Stellantis CFO Richard Palmer was less optimistic about chip supplies than other automaker executives, forecasting that they’ll remain scarce through the rest of 2022.
“I think it’s improving,” he said, “but it’s a slow process.”
Despite low inventory levels and price increases on many important materials, automakers continued cashing in on new-vehicle demand.
For GM, half of the inflation experienced in the quarter was driven by commodity costs. The other half related to logistics and other supply chain challenges, Jacobson said.
“Pricing remains strong,” Jacobson said, “and it’s held up more than we estimated at the beginning of the year, helping to partially offset the incremental commodity costs.”

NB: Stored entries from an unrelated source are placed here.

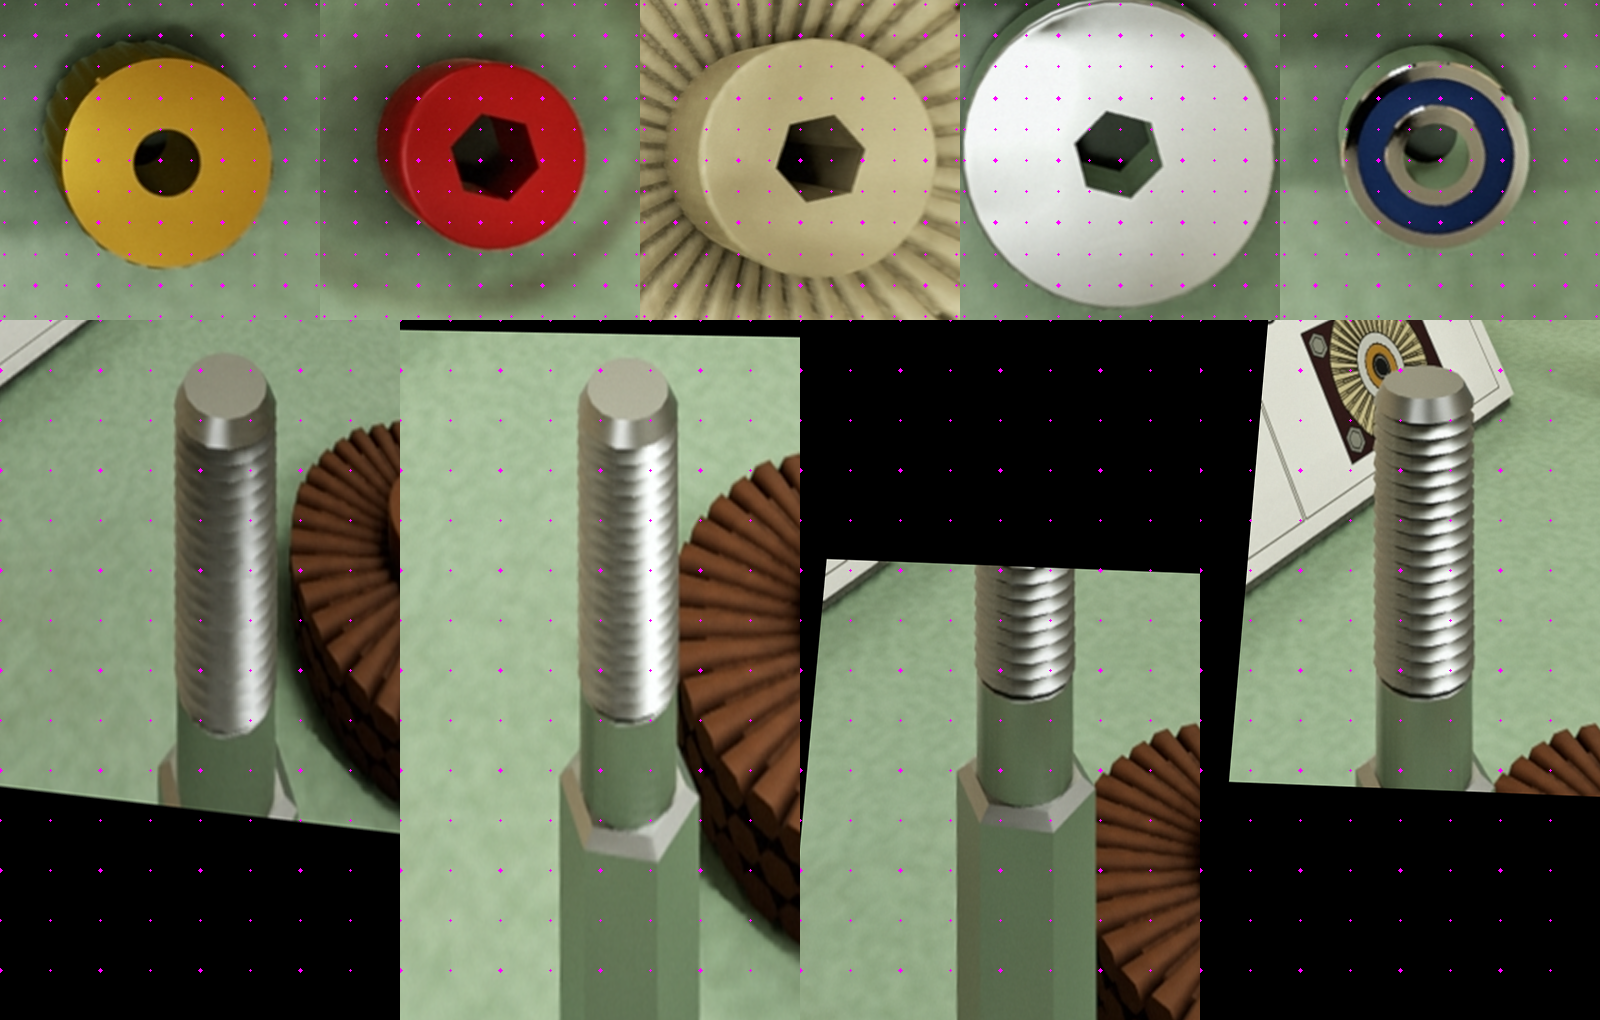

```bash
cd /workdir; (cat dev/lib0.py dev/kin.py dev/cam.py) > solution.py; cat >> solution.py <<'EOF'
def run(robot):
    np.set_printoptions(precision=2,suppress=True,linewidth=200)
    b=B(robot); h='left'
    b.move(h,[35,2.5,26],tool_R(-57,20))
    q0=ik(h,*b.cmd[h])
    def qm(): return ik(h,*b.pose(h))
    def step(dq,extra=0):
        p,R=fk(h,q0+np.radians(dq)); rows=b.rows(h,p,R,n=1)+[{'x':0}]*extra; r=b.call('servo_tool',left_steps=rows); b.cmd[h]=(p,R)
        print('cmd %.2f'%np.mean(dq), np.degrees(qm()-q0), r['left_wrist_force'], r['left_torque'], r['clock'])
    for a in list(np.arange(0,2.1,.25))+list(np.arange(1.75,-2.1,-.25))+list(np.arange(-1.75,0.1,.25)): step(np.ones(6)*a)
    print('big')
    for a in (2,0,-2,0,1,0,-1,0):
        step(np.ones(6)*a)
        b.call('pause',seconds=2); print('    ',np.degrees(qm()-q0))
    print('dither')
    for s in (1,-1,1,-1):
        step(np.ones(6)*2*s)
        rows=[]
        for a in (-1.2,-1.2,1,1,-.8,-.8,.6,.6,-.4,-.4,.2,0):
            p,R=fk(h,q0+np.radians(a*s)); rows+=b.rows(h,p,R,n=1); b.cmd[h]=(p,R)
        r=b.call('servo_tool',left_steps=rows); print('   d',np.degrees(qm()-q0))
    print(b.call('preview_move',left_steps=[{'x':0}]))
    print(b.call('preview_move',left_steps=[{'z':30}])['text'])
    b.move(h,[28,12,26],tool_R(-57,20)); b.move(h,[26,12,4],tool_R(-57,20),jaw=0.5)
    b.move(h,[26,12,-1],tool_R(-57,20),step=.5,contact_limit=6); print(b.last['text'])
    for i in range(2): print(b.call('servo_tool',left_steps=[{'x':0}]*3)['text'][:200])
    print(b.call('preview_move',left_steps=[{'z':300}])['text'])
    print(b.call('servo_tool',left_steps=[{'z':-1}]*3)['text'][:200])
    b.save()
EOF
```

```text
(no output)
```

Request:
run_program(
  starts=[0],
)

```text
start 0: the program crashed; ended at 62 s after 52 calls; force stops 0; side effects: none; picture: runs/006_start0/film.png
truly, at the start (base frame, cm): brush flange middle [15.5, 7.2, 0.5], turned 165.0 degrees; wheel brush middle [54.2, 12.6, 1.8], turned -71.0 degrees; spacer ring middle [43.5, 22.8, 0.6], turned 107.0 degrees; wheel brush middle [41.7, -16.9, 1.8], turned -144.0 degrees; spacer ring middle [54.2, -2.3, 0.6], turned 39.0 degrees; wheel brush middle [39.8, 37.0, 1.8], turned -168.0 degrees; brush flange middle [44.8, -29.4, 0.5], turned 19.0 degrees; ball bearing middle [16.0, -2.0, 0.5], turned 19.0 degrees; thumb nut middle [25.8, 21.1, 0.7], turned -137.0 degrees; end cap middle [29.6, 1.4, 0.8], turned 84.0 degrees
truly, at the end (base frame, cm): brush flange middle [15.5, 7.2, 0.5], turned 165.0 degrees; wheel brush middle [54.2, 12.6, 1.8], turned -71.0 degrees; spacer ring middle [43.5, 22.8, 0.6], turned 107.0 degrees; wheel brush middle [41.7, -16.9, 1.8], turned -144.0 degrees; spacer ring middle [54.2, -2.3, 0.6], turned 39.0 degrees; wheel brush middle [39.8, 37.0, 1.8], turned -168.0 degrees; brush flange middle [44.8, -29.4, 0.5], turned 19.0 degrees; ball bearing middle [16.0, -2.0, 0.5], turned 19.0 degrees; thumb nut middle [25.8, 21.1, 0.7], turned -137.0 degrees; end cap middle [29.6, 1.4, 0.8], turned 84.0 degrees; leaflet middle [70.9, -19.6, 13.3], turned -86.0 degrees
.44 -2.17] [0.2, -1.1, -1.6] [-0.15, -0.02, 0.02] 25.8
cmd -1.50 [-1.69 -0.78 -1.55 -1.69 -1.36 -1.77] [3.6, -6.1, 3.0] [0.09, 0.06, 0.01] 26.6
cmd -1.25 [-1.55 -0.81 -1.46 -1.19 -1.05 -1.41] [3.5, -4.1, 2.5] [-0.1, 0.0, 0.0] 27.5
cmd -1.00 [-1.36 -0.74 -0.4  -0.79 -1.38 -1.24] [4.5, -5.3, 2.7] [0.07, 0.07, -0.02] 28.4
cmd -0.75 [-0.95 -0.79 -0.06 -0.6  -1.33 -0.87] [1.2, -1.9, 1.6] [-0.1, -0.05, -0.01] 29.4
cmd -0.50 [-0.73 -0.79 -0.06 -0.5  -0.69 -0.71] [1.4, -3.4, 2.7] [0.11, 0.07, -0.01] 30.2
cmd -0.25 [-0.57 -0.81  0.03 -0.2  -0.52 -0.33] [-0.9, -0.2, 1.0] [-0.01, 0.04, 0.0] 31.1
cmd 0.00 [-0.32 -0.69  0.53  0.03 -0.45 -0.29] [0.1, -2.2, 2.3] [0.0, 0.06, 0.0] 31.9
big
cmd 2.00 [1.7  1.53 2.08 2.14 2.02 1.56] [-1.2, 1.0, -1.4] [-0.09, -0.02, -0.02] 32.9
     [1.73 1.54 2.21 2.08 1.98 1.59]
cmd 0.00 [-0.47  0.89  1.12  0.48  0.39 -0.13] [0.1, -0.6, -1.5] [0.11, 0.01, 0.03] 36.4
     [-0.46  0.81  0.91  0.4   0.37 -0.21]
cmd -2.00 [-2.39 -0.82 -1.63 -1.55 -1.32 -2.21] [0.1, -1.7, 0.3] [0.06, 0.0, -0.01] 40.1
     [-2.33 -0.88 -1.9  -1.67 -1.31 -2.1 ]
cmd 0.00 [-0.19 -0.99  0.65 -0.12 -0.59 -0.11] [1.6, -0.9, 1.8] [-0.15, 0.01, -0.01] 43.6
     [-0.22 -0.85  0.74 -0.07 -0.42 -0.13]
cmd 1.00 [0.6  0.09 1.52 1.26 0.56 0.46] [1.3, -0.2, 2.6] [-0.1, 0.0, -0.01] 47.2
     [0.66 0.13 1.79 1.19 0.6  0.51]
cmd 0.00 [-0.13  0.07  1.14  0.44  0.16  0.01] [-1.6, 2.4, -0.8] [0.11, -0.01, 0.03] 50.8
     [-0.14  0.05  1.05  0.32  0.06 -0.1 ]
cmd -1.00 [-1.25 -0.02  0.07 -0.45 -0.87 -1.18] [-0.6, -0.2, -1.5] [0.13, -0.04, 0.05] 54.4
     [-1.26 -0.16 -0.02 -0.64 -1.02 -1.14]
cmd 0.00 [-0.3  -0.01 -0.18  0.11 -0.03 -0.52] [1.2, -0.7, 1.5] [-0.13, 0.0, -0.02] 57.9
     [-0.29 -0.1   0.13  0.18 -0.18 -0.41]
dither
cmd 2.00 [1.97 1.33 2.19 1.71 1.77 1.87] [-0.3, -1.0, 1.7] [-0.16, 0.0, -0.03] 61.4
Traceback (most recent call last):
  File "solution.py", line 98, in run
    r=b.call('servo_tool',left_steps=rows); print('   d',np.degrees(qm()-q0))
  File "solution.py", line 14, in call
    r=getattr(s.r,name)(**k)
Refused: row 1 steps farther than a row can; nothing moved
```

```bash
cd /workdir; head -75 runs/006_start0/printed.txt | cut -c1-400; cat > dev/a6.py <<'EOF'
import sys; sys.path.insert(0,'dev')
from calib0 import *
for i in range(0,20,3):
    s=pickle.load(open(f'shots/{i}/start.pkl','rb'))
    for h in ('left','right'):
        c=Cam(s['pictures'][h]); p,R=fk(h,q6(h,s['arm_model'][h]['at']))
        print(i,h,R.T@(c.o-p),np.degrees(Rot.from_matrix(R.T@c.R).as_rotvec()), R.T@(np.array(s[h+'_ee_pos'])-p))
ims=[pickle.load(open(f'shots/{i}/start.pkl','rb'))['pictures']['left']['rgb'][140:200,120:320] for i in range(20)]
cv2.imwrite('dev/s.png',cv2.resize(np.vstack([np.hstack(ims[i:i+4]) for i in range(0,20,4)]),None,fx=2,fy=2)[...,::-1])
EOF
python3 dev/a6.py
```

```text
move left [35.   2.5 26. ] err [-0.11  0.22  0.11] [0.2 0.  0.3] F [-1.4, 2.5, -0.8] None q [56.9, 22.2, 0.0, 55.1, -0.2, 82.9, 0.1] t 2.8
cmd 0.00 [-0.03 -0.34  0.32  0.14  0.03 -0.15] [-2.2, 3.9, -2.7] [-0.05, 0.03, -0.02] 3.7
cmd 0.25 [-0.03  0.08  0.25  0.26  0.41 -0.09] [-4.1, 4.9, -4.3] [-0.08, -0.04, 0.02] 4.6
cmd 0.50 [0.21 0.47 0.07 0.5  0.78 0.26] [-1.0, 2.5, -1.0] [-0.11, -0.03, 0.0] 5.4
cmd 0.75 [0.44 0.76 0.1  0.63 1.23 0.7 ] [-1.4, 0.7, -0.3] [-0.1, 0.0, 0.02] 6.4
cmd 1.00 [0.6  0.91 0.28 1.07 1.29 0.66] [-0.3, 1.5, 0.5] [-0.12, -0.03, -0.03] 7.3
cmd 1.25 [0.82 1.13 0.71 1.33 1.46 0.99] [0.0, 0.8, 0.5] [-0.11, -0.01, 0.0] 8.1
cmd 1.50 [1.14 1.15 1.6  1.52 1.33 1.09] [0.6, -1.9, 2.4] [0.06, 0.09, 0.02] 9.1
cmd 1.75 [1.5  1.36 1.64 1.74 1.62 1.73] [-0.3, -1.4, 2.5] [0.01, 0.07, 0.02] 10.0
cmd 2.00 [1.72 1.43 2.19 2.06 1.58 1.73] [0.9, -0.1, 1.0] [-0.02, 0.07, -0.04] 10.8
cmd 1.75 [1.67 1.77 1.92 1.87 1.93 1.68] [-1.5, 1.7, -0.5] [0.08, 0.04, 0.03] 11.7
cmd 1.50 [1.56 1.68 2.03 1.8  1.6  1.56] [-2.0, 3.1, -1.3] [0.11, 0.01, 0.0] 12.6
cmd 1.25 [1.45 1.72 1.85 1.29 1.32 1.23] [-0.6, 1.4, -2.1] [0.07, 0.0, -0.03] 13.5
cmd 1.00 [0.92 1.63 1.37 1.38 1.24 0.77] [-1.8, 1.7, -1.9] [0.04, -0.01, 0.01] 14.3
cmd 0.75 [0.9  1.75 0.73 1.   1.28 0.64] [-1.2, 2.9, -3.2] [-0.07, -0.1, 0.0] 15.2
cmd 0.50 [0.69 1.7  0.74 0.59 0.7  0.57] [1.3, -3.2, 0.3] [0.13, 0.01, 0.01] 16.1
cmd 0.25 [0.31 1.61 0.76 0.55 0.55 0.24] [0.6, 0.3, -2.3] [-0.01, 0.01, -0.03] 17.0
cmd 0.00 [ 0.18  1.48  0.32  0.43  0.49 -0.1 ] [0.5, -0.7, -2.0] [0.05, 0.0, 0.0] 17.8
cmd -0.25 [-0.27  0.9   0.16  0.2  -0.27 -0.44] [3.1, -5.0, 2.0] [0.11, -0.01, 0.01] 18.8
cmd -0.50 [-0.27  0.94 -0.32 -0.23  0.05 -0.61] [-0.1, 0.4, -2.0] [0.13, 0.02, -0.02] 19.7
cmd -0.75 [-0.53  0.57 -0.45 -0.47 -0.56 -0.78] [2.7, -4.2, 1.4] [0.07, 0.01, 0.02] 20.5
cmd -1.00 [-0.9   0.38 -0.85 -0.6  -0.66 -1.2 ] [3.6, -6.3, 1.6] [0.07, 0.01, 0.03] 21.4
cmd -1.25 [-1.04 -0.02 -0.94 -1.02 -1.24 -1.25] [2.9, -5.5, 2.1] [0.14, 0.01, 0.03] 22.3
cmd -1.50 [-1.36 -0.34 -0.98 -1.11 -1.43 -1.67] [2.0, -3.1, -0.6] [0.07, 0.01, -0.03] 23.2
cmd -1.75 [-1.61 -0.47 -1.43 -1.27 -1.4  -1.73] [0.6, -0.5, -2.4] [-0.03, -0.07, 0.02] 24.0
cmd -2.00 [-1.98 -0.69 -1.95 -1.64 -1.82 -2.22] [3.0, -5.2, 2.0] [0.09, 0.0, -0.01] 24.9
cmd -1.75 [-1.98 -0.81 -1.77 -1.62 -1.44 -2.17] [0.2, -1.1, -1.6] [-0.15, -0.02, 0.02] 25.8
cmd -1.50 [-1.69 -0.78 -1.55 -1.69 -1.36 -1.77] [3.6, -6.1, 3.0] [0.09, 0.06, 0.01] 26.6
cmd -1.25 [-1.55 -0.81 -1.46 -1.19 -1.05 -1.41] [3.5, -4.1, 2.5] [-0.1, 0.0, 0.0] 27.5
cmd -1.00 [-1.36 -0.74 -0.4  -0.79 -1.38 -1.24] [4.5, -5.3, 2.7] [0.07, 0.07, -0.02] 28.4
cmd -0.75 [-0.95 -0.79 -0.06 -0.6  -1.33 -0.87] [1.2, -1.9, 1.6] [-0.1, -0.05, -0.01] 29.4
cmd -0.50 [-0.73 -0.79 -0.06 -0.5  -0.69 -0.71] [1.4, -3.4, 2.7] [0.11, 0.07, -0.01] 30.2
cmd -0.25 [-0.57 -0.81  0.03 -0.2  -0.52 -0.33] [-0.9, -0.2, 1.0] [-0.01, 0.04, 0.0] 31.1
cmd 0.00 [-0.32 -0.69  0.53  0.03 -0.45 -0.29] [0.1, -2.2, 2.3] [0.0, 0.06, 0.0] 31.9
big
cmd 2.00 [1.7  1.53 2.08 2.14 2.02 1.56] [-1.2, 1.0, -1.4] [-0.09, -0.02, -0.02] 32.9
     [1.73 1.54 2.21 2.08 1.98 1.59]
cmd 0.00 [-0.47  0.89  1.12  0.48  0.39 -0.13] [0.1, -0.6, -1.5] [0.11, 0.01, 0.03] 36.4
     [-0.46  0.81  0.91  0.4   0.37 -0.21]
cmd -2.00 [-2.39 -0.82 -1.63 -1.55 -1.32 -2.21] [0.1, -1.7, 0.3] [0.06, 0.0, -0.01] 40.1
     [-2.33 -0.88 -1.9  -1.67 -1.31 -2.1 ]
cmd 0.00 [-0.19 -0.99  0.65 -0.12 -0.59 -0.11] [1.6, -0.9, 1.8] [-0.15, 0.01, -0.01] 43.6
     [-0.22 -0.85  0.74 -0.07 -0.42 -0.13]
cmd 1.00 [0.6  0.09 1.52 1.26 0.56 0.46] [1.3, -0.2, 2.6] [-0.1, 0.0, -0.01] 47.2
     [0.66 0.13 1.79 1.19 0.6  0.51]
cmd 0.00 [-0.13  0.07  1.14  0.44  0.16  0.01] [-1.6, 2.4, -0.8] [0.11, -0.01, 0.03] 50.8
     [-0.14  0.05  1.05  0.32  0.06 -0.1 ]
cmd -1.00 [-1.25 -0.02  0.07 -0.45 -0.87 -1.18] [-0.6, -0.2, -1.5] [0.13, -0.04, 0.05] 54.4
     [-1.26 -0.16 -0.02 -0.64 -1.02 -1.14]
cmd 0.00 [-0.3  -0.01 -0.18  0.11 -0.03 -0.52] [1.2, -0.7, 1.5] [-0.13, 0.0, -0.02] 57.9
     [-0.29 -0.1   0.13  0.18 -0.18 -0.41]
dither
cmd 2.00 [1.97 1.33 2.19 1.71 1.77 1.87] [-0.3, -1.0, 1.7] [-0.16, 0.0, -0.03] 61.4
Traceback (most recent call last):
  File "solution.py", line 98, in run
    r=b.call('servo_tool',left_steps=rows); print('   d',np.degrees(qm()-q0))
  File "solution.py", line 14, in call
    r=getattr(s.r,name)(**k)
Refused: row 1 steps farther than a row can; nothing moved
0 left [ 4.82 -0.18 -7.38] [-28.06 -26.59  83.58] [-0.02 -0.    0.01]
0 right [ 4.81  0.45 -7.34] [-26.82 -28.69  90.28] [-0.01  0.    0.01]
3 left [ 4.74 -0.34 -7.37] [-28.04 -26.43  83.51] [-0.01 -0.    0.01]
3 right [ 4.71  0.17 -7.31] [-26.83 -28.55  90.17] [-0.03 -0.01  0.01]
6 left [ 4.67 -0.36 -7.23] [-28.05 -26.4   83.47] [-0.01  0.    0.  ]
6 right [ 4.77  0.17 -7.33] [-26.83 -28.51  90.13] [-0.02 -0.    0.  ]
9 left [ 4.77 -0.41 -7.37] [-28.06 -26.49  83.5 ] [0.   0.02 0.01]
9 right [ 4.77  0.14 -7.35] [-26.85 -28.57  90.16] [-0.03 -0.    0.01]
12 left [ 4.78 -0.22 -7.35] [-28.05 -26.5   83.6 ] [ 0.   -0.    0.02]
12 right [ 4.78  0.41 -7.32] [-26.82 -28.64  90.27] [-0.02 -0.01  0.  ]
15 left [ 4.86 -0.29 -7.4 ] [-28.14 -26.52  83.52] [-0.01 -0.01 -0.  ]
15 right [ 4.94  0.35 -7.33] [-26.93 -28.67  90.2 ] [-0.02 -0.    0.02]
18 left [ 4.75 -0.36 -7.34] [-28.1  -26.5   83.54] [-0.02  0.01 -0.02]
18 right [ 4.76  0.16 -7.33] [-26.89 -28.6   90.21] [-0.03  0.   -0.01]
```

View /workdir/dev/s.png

GM’s average transaction price increased 5 percent to $50,261, according to Cox Automotive. Stellantis’ average jumped 12 percent to $54,065, and Ford’s climbed nearly 10 percent to $51,995, Cox said.
“Until production increases and inventory builds, we see demand continuing to be high,” Krebs said, “and so we would expect pricing to stay relatively high.”
At the same time, the automakers are saving money by not having to offer much in the way of incentives.
The average discount fell to $1,201 per vehicle for Ford, $1,906 for Stellantis and $1,705 for GM, Cox said.
Ford’s Lawler said the automaker anticipates strong demand through the rest of the year, despite economists’ concerns about a possible recession.
“The industry is still running stronger than what we can supply,” Lawler said. “At this point, we’ve not seen it slow down.”
Michael Martinez and Vince Bond Jr. contributed to this report.